Yesterday Brian Williams on the NBC nightly news reported that 5 to 8 drinks per week during pregnancy is safe. I’m not positive he used the word “safe” but that’s the message his report left me with. I missed the news tonight so not sure if he recanted per UK’s National Health Service rebuttal.
The article is interesting from a professional writing POV, not using “safe” without a qualifier. It’s something I’m tucking into my writing toolbelt. I’m also forwarding this article to my former Science & Medical Writing professor.
Actually, Brian Williams did a halfway decent job. Not ideal, but not a disaster either.
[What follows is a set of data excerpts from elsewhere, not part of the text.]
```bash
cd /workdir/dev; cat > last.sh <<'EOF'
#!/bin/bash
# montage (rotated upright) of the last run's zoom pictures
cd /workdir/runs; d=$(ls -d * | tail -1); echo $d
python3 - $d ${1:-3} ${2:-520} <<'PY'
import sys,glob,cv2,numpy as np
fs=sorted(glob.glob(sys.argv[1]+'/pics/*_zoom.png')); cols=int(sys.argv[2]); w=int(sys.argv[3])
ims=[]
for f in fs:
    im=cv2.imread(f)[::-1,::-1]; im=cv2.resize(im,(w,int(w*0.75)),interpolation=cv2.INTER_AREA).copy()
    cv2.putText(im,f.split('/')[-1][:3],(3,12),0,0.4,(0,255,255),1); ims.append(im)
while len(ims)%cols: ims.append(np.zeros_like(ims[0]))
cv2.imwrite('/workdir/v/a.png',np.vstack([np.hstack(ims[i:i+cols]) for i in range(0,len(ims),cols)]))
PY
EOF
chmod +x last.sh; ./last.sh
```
Here’s the link on hulu:
http://www.hulu.com/watch/373125
If you listen, he characterizes the results as: “moderate drinking by pregnant women, meaning 5-8 drinks per week early in pregnancy, had no impact on their children, their neurological development, or their attention span later in life.” This isn’t bad — no “safe” — but it would be better if there were a moderator such as “had no measurable impact.”
But, to give him credit, he prefaces it with “this doesn’t mean you necessarily have to try this” and then closes by saying “for good reason, the U.S. Surgeon General flatly advises against pregnant women consuming alcohol.”
I’d give it a B to B+.
I feel your concerns are overblown. I would have thought that common sense would suggest that no single study can offer a guarantee that something is totally safe. For the hypothetical person who doesn’t understand that, presumably a technically accurate, super-qualified statement featuring the exact situations in which “no measurable impact was found” would be pretty impenetrable, prompting the question: “So is it safe or not?”